China Occupational Medicine ; (6): 417-423, 2018.
Artículo en Chino | WPRIM | ID: wpr-881715

RESUMEN

OBJECTIVE: To explore the molecular mechanism underlying 1,2-dichloroethane(1,2-DCE) induced apoptosis by screening differentially expressed proteins in human astrocytes( HAs). METHODS: HAs were cultured in complete medium with 1,2-DCE at various concentrations of 0-80 or 0-40 mmol/L. After 24 hours,apoptosis of HAs was evaluated using flow cytometry and staining with annexin Ⅴ-fluoresce in isothiocyanate and propidium iodide. An AAH-APO-1-2 protein chip was used to screen differentially expressed proteins and quantitative real-time polymease chain reaction(qRT-PCR) was used to verify related differentially expressed genes(DEGs). RESULTS: At 1,2-DCE concentrations of0-80 mmol/L,the total apoptosis rate of HAs increased with 1,2-DCE concentrations in a dose-dependent manner( P <0. 01). Seven different kinds of proteins were screened out by apoptotic protein chip. Among them,the expression of insulin-like growth factor-binding protein( IGFBP)-1,IGFBP-4 and cytochrome C( Cyto C) were up-regulated,while the expression of P27,cysteine aspartic acid specific protease-3( Caspase-3),B-cell lymphoma-2 interacting mediator of cell death( BIM) and BH3 interacting domain death agonist( BID) were down-regulated compared with the control group.

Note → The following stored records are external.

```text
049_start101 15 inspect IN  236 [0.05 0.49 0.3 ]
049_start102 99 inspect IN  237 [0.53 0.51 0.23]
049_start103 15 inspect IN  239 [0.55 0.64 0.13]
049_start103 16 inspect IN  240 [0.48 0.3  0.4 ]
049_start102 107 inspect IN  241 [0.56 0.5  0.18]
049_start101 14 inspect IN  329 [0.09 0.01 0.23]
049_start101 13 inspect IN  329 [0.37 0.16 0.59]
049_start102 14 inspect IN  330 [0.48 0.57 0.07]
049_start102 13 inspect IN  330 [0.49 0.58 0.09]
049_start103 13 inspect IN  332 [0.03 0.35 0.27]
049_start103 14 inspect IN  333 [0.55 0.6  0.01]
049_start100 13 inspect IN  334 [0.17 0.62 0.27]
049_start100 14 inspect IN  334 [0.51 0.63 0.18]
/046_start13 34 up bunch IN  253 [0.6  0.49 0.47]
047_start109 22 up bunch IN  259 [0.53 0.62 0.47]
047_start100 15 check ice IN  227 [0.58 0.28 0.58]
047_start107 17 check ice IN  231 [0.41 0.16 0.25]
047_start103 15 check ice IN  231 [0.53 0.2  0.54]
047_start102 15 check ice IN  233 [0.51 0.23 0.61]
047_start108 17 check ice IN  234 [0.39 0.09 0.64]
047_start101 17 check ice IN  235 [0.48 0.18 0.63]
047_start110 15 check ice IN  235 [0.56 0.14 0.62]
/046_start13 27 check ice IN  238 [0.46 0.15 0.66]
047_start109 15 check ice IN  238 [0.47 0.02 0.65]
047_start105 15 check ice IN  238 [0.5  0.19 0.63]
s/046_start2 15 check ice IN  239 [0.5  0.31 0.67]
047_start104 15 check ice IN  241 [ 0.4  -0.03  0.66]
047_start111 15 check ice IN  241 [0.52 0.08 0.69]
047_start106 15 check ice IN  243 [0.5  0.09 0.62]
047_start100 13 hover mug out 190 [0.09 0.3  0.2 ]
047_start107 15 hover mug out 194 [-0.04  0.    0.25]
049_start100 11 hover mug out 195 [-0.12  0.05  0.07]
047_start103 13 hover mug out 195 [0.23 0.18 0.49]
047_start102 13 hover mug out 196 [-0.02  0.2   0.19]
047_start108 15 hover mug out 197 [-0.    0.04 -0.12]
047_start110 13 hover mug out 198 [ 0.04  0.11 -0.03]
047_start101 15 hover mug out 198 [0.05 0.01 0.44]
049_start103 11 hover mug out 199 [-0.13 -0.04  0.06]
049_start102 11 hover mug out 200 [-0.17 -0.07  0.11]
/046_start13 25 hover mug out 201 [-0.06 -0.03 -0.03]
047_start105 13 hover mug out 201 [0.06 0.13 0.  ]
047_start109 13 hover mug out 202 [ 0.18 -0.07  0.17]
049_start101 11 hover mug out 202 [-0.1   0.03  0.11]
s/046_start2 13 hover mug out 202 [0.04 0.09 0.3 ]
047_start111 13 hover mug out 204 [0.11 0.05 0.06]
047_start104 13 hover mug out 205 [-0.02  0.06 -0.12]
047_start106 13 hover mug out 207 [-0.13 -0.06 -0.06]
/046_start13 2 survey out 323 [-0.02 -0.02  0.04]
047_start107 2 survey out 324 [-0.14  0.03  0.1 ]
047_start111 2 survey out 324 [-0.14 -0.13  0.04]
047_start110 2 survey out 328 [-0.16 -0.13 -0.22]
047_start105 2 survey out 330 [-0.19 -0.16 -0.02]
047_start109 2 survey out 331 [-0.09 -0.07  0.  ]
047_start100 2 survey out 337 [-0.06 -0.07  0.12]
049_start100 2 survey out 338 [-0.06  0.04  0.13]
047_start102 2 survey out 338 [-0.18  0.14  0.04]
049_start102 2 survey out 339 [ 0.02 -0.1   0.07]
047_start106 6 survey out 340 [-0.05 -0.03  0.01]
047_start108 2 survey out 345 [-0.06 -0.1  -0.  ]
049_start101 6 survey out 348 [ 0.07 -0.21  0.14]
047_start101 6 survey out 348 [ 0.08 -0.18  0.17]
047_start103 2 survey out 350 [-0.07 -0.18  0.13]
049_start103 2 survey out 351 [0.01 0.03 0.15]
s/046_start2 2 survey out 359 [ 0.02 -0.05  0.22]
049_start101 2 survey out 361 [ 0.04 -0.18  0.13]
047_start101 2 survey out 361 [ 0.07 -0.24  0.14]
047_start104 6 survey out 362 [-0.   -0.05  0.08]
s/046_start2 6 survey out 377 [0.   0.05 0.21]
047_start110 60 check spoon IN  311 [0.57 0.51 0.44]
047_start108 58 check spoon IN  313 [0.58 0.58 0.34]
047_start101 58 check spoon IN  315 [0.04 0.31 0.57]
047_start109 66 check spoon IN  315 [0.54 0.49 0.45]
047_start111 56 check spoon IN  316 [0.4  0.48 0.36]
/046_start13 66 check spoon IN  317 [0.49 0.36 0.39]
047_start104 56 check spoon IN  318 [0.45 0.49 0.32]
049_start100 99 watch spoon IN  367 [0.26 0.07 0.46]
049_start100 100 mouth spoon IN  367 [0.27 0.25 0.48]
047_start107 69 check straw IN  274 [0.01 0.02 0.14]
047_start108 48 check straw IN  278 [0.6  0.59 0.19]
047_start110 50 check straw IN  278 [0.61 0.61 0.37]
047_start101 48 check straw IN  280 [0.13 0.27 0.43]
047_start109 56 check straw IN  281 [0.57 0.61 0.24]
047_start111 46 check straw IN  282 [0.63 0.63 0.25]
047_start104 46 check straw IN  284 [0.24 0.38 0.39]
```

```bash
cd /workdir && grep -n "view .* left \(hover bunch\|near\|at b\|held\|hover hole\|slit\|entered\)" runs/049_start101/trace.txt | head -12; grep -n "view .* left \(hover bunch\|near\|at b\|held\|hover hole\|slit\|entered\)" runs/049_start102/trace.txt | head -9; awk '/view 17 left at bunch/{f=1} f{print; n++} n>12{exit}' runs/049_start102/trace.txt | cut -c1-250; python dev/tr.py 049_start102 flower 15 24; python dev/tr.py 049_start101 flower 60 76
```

The result of DEGs verified by qRT-PCR showed that the expression of mRNA of IGFBP-1,IGFBP-4 and Cyto C at 1,2-DCE concentrations of 40 mmol/L was up-regulated. This result was in consistent with the trend of target expression in the protein chip. The mRNA expression of Caspase-3,BIM and BID was also up-regulated. CONCLUSION: 1,2-DCE induces apoptosis of HAs through mitochondrial pathway.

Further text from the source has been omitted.